Amalia Pica: please open hurry: Institute of Modern Art, Brisbane, Australia
This second chapter of Amalia Pica’s please open hurry presents a series of new commissions exploring the techniques, potential, and shortcomings of communication between different species. The project is a continuation of Pica’s longstanding consideration of language, comprehension, misunderstanding, translation, and listening. This trajectory takes on a new subject through her 2014 experience observing the lives and single tool use of chimpanzees in Nigeria, as part of the Gashaka Primate Project artistic residency. Since that initial research, Pica deepened her understanding of communication with and between the Great Apes through a residency at the Boulder Museum of Contemporary Art, Colorado, where she connected with leading specialists.
It is apparent that in the scientific community, language experiments with non-human species are controversial and have seen a notable shift towards general cognition. This is in part due to philosophy and ethics—such as understandings of personhood and animal rights—as well as challenges to the definition of language, which continues to fuel debate on the capacity for humans and other Great Apes to communicate with one another.
Apes have demonstrated remarkable cognition and communication skills, such as through sign language and mastering the use of complex pictorial symbols, to demonstrate their understanding of a range of human commands and objects. These studies, however, remain inconclusive, in part due to the shifting goal post of what constitutes language. And as dedicated as the researchers are to their subjects, they rely on captivity and the imposition of a system, rather than observation of apes’ spontaneous behaviour.
Pica’s research has evolved into a number of works: three video works created with filmmaker Rafael Ortega in 2017 and 2018, a choreographed dance with Brisbane-based dancer Michael Smith, three groups of cast objects, and a large-scale sculpture featuring 254 handmade collages.
The first room of the exhibition combines three of the 2017 works responding to Pica’s time in the forests of Nigeria. The two video works and sculpture consider the conditions of observation, between humans and their non-human subjects, and between species who inhabit the same space on an ongoing basis: Megaponera analis (African predatory ants) and Pan troglodytes ellioti (chimpanzees). A single cast silver stick bridges the relationship between the chimpanzees depicted in the video and the ants moving across the monitor: it is an ape tool transformed by the artist, fittingly, into silverware.

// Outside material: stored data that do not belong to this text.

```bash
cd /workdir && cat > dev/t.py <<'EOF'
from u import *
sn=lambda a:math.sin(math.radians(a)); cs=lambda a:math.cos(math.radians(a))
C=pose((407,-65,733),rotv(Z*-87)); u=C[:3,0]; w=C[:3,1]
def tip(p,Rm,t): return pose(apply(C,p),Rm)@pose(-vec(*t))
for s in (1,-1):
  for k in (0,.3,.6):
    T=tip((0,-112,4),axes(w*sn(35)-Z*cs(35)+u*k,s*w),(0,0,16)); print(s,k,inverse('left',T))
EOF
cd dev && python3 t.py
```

The second gallery space of please open hurry includes three new commissions that further build on devices and techniques used in language experiments with Great Apes, as well as an ode to spontaneous intentional gesture use across different species of apes, independent of human attention. They take inspiration from distinct approaches of primatology developed over the past half-century: from sign-language (for example, “please open hurry” is a simple sentence uttered by Washoe, one of the signing chimps), to the development of lexigrams (a graphic language, also known as Yerkish in honour of Robert Yerkes, who founded one of the first primate research centres in the United States) that test comprehension, to observation-focussed approaches to understanding how animals communicate without another without human interference.